Sean also drew on his experience of meeting real serving soldiers in the past during his time filming 19th century Peninsular War drama Sharpe in the Nineties.
He said: “When we did Sharpe there was a scene when there was an award for damaged soldiers in the Peninsular War. They had missing limbs and legs and they were men who had fought in the Falklands war and they were gracious enough to be involved in our series.
“Talking to them it wasn’t so much the physical side, as the mental side that affected them after the Falkland Islands. I think there have now been more who committed suicide than actually killed in battle themselves.”
World On Fire appealed to Sean partly because of its huge scale and great cast – but most importantly he was drawn by the quality of The A Word writer Peter Bowker’s storytelling.
Sean says: “It’s the Second World War which I think is always interesting and the fact that Peter is involved, and the BBC – but especially the writing. I spoke to Peter on a few occasions and he filled me in on how this wasn’t really a retelling of the war and the machines, the artillery, the infantry.
“It was a personal story of people coming together in the most extraordinary of circumstances, a very intimate portrayal of men and women whose lives changed dramatically – not just a few lives, everyone in the world. That is quite an extraordinary occurrence. This has left a big impression on me because I remember the characters and how difficult it was for people.”
One of the most compelling relationships in the show is between Sean’s character Douglas and Lesley’s character Robina Chase, whose son Harry is dating Douglas’s daughter. In fact, the pair have such chemistry that writer Peter penned extra scenes for them, realising they were stealing the show.
Sean smiles: “I hadn’t worked with Lesley before but I’d always been a big fan of hers. I watched her in Grown Ups with Mike Leigh many years ago which was fantastic and in every scene she always gives a good account of herself.
“She’s a brilliant actress and it’s been really very nice to work with Lesley.
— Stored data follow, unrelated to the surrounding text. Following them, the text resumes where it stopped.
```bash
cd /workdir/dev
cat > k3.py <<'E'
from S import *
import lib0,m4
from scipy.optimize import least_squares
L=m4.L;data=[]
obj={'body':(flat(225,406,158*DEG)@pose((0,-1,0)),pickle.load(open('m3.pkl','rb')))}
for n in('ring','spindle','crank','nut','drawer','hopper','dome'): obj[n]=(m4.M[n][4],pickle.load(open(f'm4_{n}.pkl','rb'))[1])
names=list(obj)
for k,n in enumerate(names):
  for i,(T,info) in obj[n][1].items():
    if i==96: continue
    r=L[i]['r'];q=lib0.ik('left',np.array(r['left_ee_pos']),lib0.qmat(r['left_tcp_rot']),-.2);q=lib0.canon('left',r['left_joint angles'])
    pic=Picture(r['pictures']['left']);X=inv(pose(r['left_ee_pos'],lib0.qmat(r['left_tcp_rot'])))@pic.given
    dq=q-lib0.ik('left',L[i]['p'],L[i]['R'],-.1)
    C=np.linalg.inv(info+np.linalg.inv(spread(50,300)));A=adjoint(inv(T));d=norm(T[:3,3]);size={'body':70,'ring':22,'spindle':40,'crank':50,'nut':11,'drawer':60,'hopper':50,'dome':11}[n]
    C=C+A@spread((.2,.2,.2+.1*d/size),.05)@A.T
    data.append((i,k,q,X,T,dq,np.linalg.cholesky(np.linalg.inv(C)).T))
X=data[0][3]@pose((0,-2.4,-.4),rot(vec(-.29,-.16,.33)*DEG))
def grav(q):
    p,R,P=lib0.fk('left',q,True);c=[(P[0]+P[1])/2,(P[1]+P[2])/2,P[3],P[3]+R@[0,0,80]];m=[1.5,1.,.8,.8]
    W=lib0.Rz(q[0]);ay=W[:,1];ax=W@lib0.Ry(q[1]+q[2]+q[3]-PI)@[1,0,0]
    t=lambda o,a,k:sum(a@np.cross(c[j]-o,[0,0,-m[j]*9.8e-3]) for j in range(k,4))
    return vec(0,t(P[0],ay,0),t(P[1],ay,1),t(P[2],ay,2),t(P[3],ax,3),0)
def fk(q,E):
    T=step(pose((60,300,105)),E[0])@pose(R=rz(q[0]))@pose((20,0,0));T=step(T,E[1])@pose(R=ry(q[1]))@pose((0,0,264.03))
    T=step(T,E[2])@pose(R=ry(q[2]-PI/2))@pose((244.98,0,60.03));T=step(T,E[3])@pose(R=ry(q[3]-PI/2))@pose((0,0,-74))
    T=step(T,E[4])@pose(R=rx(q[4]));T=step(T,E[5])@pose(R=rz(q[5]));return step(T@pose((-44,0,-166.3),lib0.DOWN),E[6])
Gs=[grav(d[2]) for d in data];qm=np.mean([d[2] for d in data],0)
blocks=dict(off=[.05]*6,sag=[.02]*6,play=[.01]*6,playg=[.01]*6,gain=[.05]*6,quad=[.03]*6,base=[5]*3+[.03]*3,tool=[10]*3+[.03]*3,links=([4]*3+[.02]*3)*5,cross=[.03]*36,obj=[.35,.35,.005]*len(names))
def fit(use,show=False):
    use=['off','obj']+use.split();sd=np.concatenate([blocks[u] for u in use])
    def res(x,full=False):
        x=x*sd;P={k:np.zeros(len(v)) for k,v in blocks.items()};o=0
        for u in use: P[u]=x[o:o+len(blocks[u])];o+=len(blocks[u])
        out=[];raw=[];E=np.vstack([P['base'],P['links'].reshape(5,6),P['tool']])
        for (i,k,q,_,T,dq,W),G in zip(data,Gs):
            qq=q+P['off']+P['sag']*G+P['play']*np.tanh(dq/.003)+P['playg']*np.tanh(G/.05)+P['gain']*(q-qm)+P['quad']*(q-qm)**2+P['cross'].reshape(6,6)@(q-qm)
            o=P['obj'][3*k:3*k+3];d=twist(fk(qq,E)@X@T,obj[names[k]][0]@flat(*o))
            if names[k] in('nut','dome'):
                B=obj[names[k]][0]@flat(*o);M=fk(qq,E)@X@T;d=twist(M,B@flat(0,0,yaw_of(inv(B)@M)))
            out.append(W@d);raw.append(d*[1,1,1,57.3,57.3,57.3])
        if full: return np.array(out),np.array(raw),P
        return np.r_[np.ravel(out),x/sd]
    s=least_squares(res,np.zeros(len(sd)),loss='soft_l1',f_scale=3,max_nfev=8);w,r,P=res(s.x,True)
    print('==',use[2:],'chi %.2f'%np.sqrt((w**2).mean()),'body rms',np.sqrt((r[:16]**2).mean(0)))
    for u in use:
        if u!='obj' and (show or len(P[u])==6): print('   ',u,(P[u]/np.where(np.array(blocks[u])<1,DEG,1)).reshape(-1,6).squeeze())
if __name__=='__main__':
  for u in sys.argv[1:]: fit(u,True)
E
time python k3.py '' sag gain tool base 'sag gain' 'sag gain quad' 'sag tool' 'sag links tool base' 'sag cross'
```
It’s an interesting throwing together of two characters who are basically very, very different.
“Douglas is a working-class, Left-wing pacifist, Robina is a gentrified lady of the manor who is very stuck in her ways and politics and has Right-wing views. But as the war unfolds, we soften our stances because we have to. At first we don’t get on, but my daughter is going out with her son and, in that funny way, they do have something in common because they’re so forthright in their beliefs. You don’t find many people like that. By the end they have quite a lot in common.”
As well as World On Fire, Sean has just wrapped several other projects. So what’s next? He groans: “I’m having a bit of time off! I’ve been working non-stop back to back for a few years so I’m enjoying my garden!”
●World On Fire starts on BBC One at 9pm on Sunday, September 29.